Im Beispiel werden für einen Bauablauf die Stahlmehrkosten ermittelt, der sich durch vom Auftraggeber zu vertretende Bauablaufstörungen zeitlich verschoben hat. Durch Beschleunigungsmaßnahmen konnte zudem ein Teil der zu erwartenden Gesamtverzögerung ausgeglichen werden. Die Abbildung zeigt schematisch das Ergebnis einer Mehrkostenberechnung. Zunächst zeigen die Säulen die monatlich über alle Vorgänge im Bauablaufplan summierten Faktorkosten stahlpreisabhängiger Anteile gemäß Bauablauf Soll 1 (grüne Säulen) und im Vergleich dazu die zu ursprünglichen Preisen bewerteten Stahlanteile gemäß dem tatsächlichen Bauablauf (blaue Säulen). In der Tabelle sind die Monatswerte für die beiden Bauablaufzustände Soll 1 und Ist ohne Preisänderung angegeben – in der Summe ergibt sich ein ohne Beachtung gestiegener Faktorkosten unveränderter Stahlanteil von jeweils 310.000,- Euro. Die Zeile „Differenz preisneutral“ zeigt, in welchem Monat sich welche Veränderung der einzusetzenden Stahlanteile ergeben hat. Wird diese preisneutrale Differenz monatsweise mit dem jeweiligen Preisindex multipliziert, der hier nur schematisch dargestellt und zum Baubeginn auf 100 % gesetzt worden ist, ergeben sich die monatlichen Mehr- und Minderkosten, die sich simultan aus der Preiserhöhung und dem abweichenden Bauablauf ergeben. In der Summe errechnen sich für das Beispiel Mehrkosten in Höhe von 51.750,- Euro beziehungsweise ca. 17 % bezogen auf den kalkulierten Stahlanteil von 310.000,- Euro.

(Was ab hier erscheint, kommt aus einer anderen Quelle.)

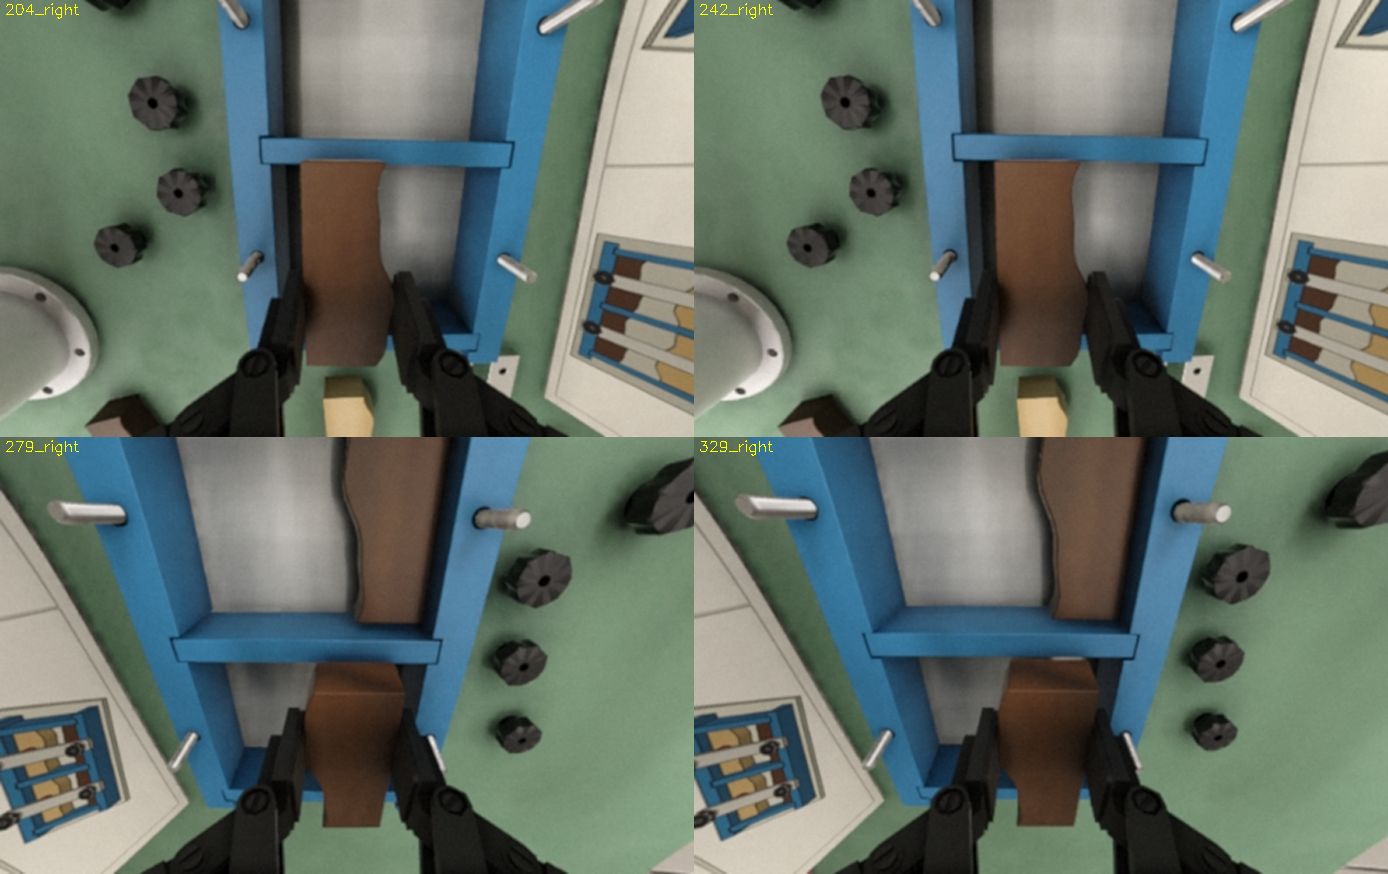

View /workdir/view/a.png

Die einzelnen Schritte sind bei konsequentem EDV-Einsatz mit relativ wenig Aufwand durchzuführen. So können Bauunternehmen, die Power Project und das Kalkulationsprogramm Arriba einsetzen, über eine Schnittstelle die kalkulierten Stahlanteile direkt den konkreten Vorgängen im Ablaufplan zuordnen und in Power Project die monatlich geplanten und tatsächlichen Stahlanteile berechnen lassen.

Fazit

Die Abrechnung der Mehrkosten für die derzeit stark veränderlichen Kosten des Produktionsfaktors Stahl ist auf Basis des erläuterten Vorschlages sachgerecht und ausgewogen möglich. Ob jedoch auch ein Anspruch des Auftragnehmers besteht, diese Mehrkosten beim Auftraggeber durchzusetzen, muss in jedem Einzelfall geklärt werden.